Me Ears Are Alight
Wednesday, July 7th, 2010
The ‘Maxwell Tapes : The Israelites’ commercial by Howell Henry Chaldecott Lury from 1990, is a piece I love to refer to when discussing examples of quality work.
For one, most people remember it (unless I am talking to University Students who give me back that ‘Dime Bar‘ face), secondly it gets everything right.
Brimming with personality, humor and honesty. You will be hard pushed to find another ad which gets to the point in such an engaging way as, efficiently as ‘The Israelites’.

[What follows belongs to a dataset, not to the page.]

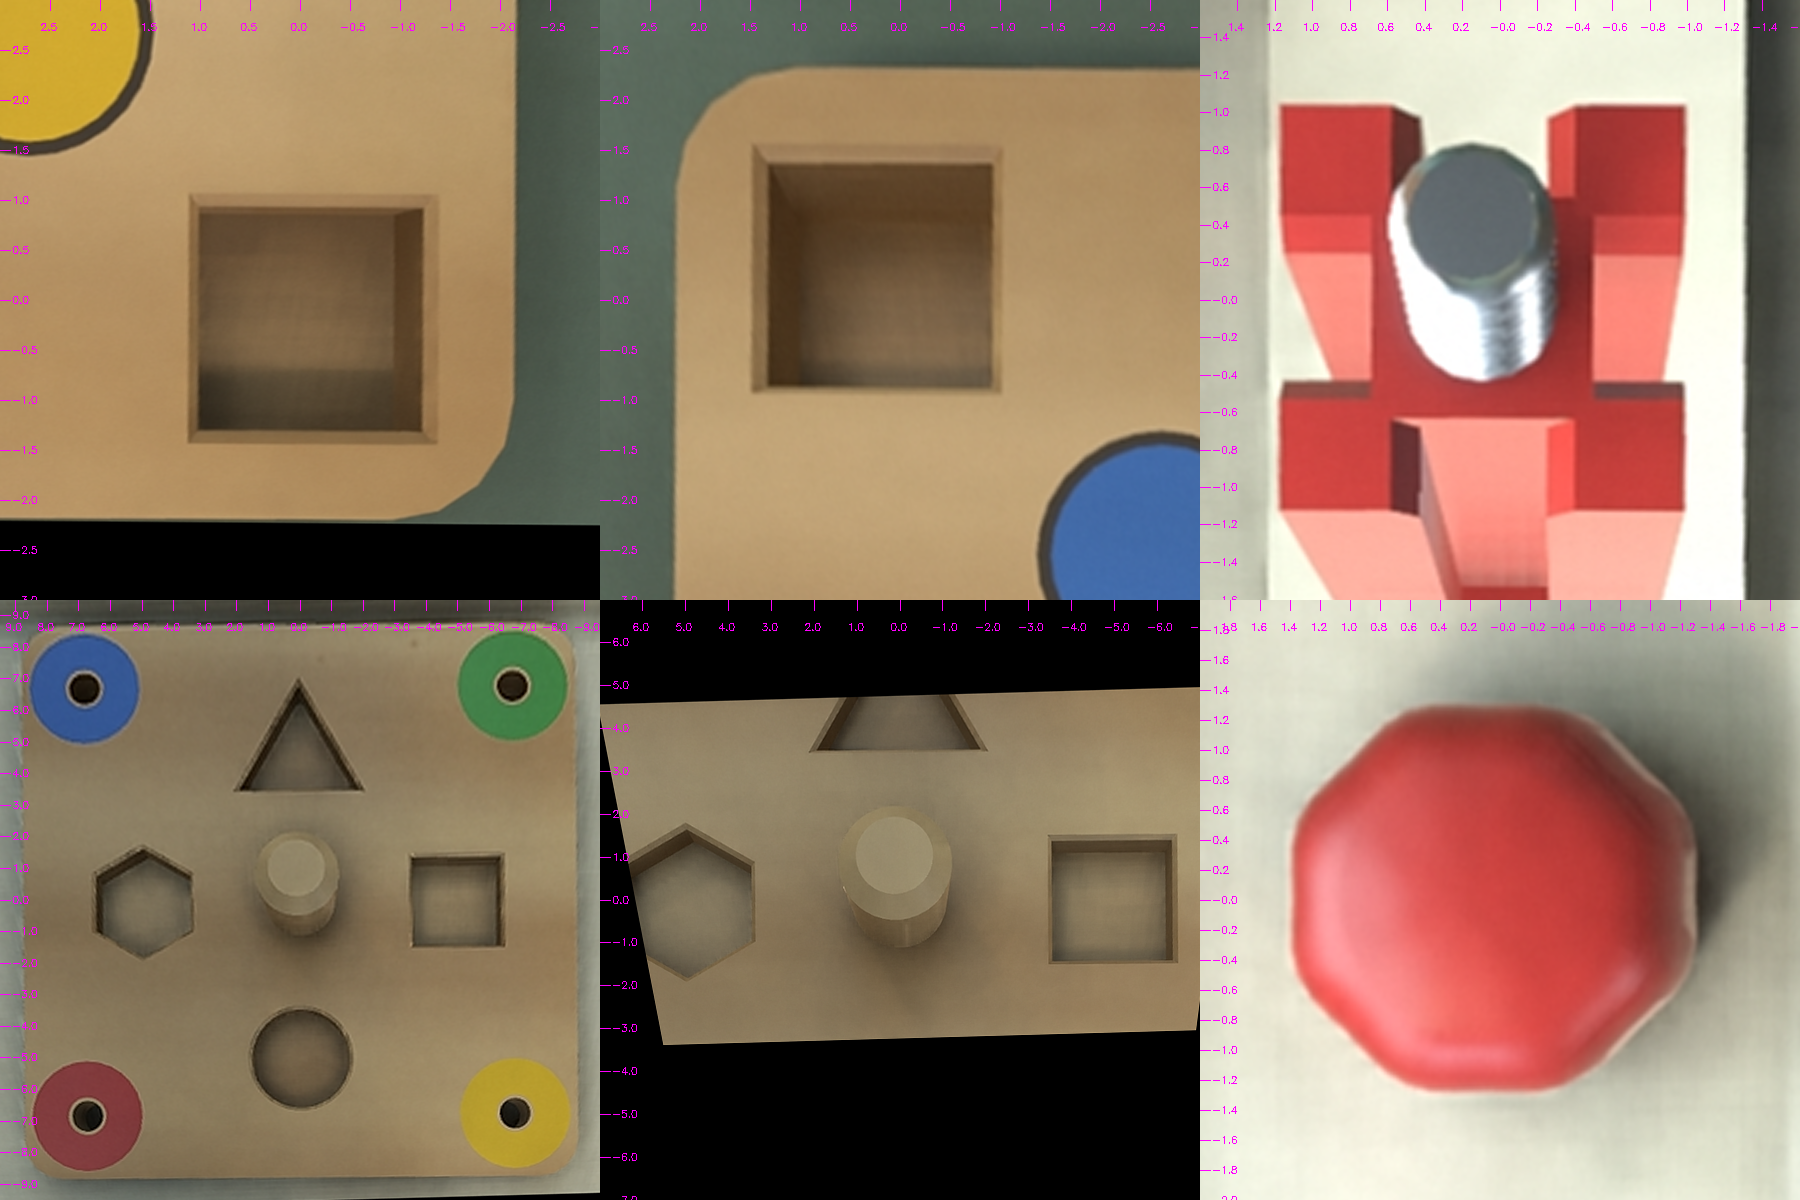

It is as simple a they come. One locked off camera, one character and some boards with felt marker on. Yet, it achieves more in these 30 seconds than some of the bloated, celeb laden, gloss-fests such as the recent ad for Nike.
Quickly highlighting the benefits of the products without even showing a cassette tape. The ad is so enjoyable in the delivery of the punch line you don’t even notice you have just been sold a product benefit.
The idea of misheard lyrics is such a universal concept that everybody can understand and relate to, but it is the characterisation that builds the narrative and ultimately the brand. The street he is filmed in, the style of the typography on the boards, how the bloke dances…you don’t have to say ‘this guy is a music fan, just like you’ it is apparent. You relate to him. His passion for music and his emotional and technical problems associated to his enjoyment of his passion.
There is none of the ‘aspirational bull-shit’ that makes adverts today overblown, over stylised, confused and ineffective. It knows why it’s target audience needs their product and highlights the benefits to them, simple. No drumming gorillas. No incongruous animation styles. No pretending to be a loverly, friendly, creative brand either.
Just a bloke, with a problem that the product in question can solve. One of the best ad’s ever made.